Did space permit, we could have wished to extract a paragraph or two
upon the mode of planting hedges, and forming ditches, for the
purpose of proving to our readers that Mr. Stephens is as complete a
_hedger_ and _ditcher_, as we have seen him to be cunning as a
drover and a cattle surgeon. But we must refer the reader to the
passages in pp. 376 and 379. Even in the planting of thorn hedges he
will find that science is not unavailing, for both mathematics and
botany are made by Mr.

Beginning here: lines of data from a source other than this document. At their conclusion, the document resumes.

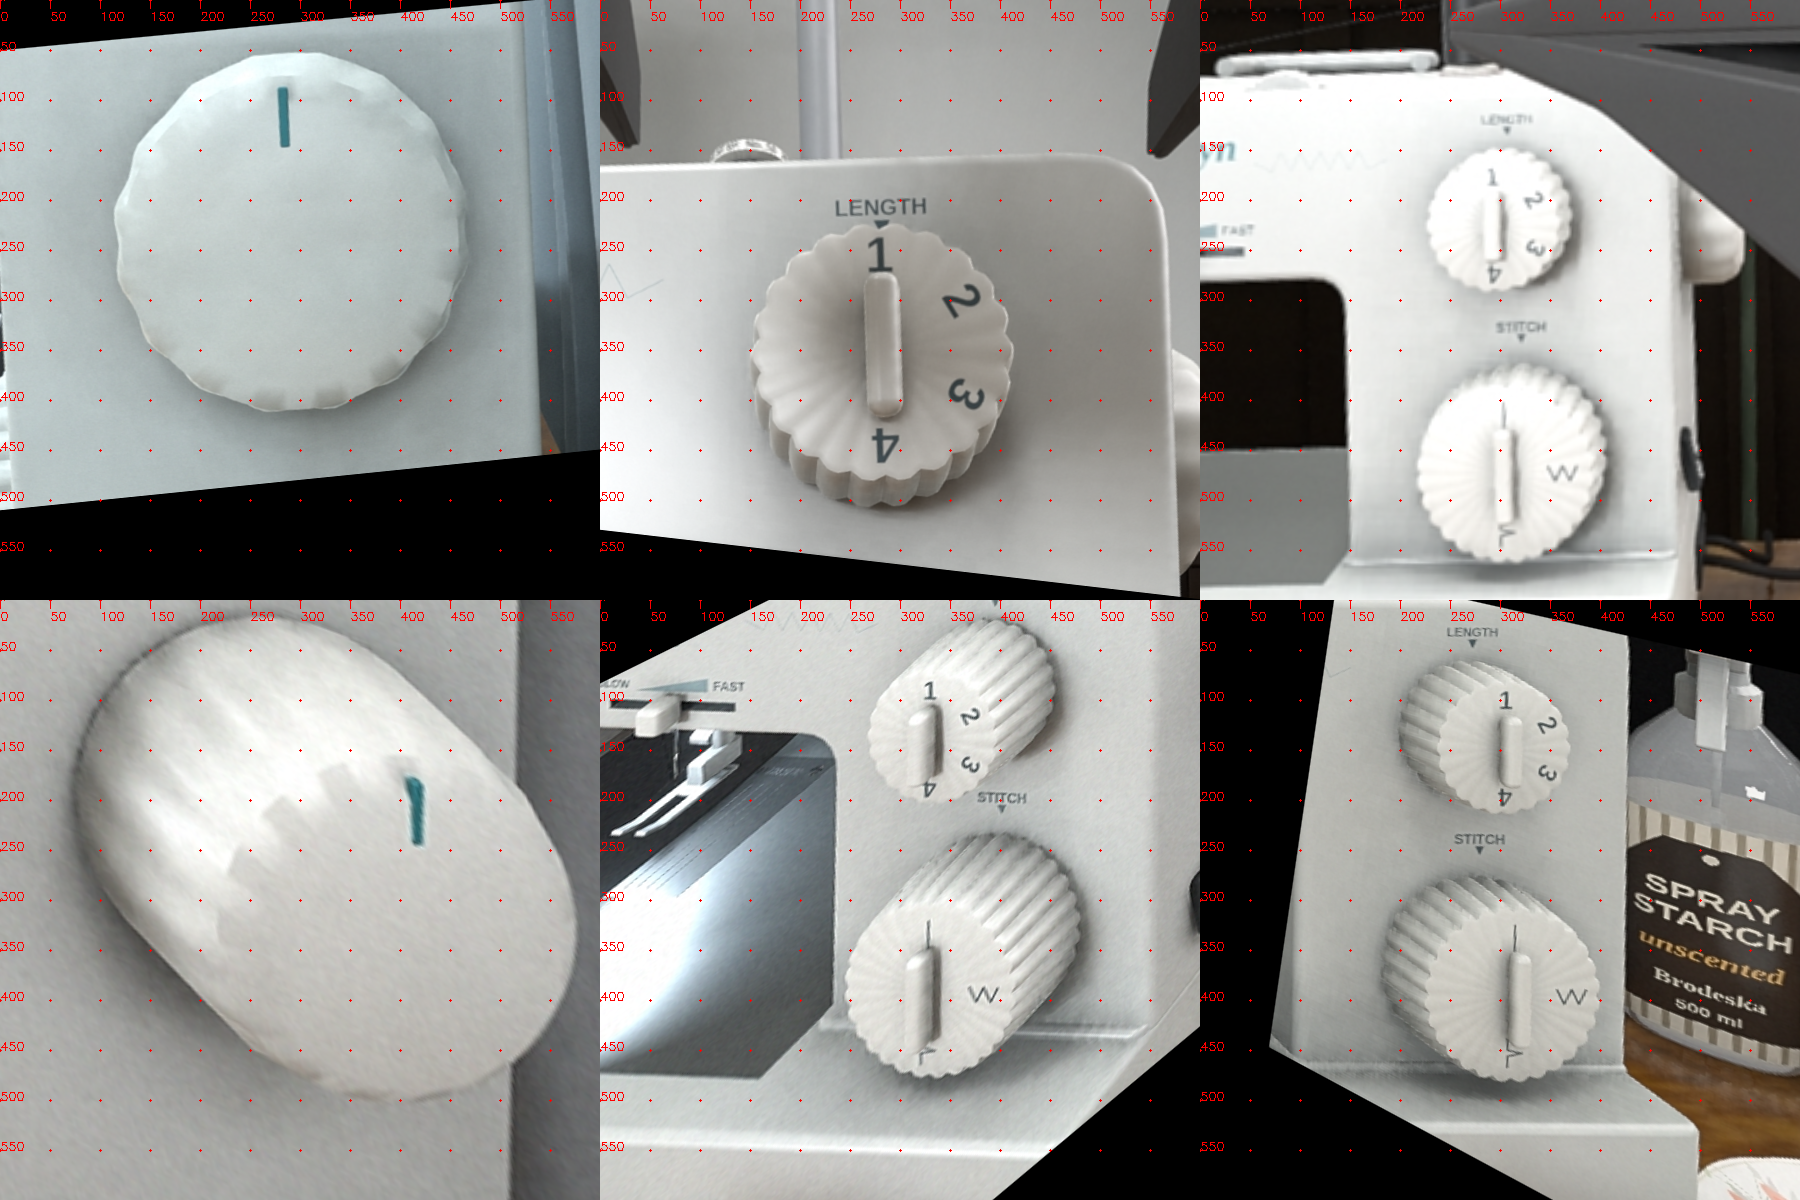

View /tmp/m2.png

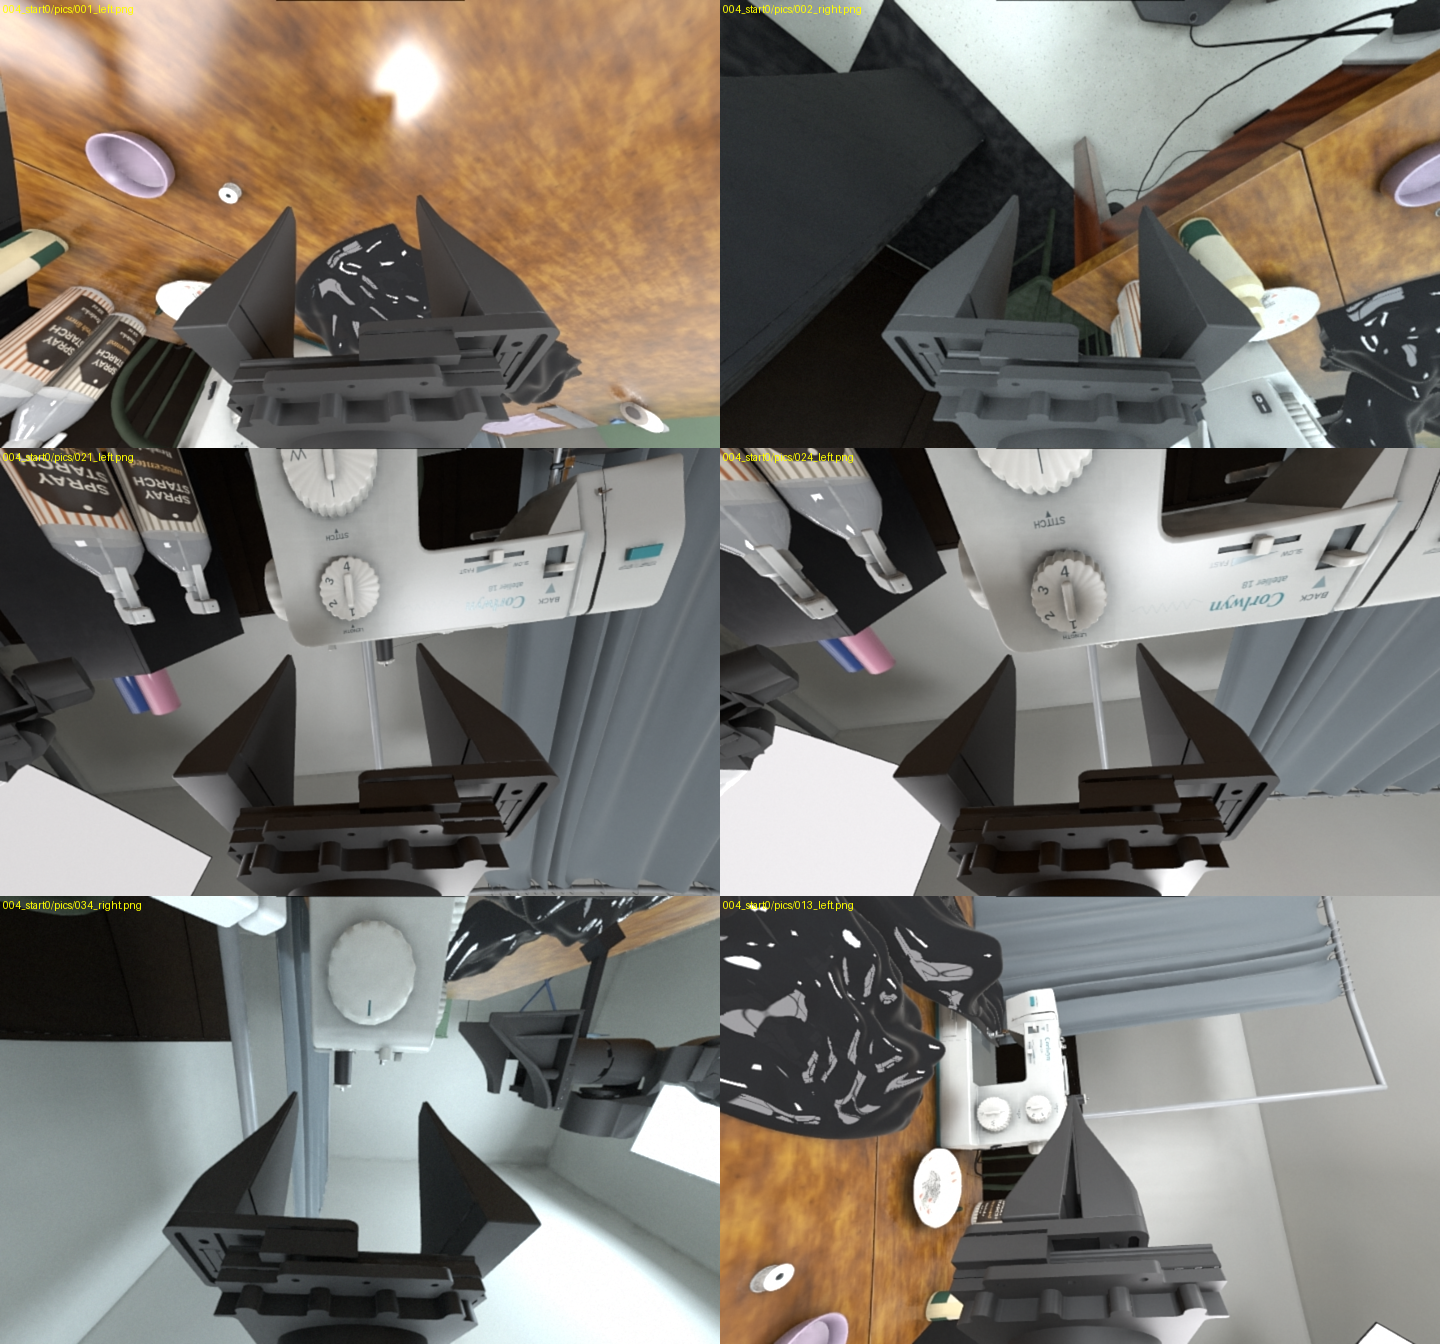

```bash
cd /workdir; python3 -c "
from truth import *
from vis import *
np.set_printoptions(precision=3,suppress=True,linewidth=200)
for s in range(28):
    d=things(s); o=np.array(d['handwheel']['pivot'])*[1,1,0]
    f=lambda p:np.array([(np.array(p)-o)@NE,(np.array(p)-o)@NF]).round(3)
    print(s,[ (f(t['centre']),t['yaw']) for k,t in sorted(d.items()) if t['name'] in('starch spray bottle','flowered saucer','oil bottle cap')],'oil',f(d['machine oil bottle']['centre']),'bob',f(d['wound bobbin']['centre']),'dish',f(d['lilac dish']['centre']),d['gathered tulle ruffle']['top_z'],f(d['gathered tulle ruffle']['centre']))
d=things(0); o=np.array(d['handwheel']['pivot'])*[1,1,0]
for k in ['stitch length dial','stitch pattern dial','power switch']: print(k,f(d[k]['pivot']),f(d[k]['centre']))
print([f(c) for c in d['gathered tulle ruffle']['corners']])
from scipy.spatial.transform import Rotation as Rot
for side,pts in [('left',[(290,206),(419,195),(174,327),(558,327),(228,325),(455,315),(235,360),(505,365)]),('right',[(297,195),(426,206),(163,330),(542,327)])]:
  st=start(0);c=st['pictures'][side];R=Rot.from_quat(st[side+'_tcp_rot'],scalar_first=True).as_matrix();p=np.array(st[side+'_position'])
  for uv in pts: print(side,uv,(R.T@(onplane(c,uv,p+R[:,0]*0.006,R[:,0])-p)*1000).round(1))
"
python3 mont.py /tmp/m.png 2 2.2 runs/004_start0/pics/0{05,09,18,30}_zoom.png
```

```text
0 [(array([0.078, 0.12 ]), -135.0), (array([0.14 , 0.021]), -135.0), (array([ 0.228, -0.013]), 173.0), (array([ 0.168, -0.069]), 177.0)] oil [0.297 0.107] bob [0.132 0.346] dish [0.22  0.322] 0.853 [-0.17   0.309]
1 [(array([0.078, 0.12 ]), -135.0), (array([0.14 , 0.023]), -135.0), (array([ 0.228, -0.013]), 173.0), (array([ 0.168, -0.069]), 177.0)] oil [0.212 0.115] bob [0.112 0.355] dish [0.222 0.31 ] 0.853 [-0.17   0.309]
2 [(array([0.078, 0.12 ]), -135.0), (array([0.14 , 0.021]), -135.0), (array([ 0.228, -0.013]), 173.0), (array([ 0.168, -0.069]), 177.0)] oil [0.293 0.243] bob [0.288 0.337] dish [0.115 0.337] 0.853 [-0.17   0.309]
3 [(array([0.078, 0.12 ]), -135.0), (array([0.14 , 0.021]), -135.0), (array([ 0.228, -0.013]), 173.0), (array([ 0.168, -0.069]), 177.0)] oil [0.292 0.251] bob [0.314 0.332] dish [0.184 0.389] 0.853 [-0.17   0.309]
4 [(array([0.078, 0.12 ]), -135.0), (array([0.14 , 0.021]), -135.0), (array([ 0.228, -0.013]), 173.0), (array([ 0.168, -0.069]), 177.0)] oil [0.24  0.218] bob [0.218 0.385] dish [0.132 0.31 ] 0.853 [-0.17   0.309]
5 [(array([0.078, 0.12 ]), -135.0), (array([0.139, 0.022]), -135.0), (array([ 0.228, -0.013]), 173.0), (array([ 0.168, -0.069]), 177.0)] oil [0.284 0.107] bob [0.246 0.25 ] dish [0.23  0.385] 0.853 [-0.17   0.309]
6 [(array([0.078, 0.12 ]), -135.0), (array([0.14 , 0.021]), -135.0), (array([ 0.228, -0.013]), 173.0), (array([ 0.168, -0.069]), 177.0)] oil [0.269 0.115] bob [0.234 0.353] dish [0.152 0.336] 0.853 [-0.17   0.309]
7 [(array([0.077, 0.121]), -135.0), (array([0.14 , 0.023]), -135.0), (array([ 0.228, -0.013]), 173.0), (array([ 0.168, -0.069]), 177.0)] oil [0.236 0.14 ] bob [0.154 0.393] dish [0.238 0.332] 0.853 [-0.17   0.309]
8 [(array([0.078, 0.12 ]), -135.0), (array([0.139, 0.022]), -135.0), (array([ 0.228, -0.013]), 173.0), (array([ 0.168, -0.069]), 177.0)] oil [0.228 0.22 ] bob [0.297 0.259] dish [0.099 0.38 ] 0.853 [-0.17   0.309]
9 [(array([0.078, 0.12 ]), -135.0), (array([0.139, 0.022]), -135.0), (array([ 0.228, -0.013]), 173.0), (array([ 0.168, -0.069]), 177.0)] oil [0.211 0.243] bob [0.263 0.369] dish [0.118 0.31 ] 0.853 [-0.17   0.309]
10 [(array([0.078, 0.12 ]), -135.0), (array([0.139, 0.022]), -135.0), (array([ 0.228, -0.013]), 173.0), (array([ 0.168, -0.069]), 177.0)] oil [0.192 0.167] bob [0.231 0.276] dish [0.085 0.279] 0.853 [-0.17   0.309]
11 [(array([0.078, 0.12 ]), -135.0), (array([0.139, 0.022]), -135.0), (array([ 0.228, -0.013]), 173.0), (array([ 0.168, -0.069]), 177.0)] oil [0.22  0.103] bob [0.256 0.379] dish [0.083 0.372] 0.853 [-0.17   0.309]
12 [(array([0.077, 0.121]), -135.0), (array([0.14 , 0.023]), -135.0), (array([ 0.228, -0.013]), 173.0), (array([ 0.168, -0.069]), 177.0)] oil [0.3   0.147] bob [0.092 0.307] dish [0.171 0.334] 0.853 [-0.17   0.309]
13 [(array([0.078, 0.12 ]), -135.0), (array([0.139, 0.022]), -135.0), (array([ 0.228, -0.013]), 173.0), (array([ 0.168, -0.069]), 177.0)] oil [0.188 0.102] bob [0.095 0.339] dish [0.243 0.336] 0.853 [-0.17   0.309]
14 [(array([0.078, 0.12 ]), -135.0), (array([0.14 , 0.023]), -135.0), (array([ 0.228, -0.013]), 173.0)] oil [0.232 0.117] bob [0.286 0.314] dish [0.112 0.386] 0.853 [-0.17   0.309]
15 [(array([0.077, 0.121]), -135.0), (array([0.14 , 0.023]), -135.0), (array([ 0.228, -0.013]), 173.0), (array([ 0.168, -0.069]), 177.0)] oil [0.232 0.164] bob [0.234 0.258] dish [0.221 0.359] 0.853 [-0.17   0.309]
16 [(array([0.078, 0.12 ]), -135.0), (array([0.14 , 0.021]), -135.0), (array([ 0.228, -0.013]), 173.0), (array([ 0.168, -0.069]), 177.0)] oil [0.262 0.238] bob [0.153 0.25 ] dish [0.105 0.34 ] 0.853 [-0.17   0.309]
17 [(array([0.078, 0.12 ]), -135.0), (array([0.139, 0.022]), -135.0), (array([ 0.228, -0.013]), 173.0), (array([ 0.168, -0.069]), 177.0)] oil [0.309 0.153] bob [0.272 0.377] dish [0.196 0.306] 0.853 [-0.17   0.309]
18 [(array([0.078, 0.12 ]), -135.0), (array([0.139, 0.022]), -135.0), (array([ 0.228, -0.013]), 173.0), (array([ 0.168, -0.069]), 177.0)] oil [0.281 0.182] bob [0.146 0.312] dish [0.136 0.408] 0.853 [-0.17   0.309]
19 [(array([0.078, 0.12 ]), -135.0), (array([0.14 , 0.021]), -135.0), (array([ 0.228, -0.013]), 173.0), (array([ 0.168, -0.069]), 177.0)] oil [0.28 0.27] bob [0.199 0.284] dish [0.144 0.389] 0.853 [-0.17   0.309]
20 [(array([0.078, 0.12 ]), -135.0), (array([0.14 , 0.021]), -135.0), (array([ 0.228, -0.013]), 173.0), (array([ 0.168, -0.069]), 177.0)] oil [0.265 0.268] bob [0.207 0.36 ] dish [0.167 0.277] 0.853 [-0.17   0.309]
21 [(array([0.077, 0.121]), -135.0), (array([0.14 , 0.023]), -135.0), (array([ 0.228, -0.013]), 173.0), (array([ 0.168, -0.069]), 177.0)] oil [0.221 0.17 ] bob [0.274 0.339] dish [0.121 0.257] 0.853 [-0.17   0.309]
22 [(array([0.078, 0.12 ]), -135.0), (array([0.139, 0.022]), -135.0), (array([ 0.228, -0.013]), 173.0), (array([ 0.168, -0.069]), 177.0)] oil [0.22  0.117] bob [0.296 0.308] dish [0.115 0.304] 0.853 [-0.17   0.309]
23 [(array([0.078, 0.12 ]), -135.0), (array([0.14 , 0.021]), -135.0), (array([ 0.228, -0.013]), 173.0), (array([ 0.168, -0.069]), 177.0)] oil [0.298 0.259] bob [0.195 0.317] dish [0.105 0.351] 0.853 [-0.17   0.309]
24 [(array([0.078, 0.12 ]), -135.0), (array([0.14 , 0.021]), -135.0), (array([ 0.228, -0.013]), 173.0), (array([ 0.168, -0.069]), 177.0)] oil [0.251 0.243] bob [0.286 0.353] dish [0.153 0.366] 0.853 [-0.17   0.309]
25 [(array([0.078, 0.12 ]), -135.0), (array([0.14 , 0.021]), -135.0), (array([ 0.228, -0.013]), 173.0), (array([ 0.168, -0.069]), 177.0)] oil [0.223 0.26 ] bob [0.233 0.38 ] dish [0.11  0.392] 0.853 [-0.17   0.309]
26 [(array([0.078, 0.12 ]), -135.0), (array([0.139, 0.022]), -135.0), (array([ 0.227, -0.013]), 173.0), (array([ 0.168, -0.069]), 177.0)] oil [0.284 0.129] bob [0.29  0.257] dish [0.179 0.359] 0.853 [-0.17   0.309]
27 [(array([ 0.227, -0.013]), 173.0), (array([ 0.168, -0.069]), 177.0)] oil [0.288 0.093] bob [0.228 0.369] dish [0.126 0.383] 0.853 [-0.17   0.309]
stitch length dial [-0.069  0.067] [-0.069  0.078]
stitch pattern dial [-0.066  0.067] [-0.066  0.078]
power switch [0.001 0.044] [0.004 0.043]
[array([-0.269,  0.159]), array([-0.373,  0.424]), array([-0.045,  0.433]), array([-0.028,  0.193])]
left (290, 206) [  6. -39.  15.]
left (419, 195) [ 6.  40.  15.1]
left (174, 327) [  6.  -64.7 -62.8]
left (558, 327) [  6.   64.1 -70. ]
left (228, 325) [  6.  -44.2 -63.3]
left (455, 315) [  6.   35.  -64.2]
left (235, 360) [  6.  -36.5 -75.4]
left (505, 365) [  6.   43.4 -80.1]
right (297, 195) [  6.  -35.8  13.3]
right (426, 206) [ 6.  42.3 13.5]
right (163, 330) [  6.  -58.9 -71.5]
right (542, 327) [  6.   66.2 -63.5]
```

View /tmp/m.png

Stephens to yield their several contributions
to the chapters we are now considering.

But the fields being divided and the hedges planted, or while those
operations are going on, a portion of the land must be subjected to
the plough. Next in order, therefore, follows a chapter upon this
important instrument, in which the merits and uses of the several
best known--especially of the Scotch swing-ploughs--are explained
and discussed. Here our young farmer is taught which variety of
plough he ought to select for his land, _why_ it is to be preferred,
and _how_ it is to be used, and its movable parts (plough-irons)
_tempered_ and adjusted, according to the effect which the workman
is desirous of producing. We are quite sure that the writer of such
parts of this chapter as refer to the practical use of the plough,
must himself have handled it for many a day in the field.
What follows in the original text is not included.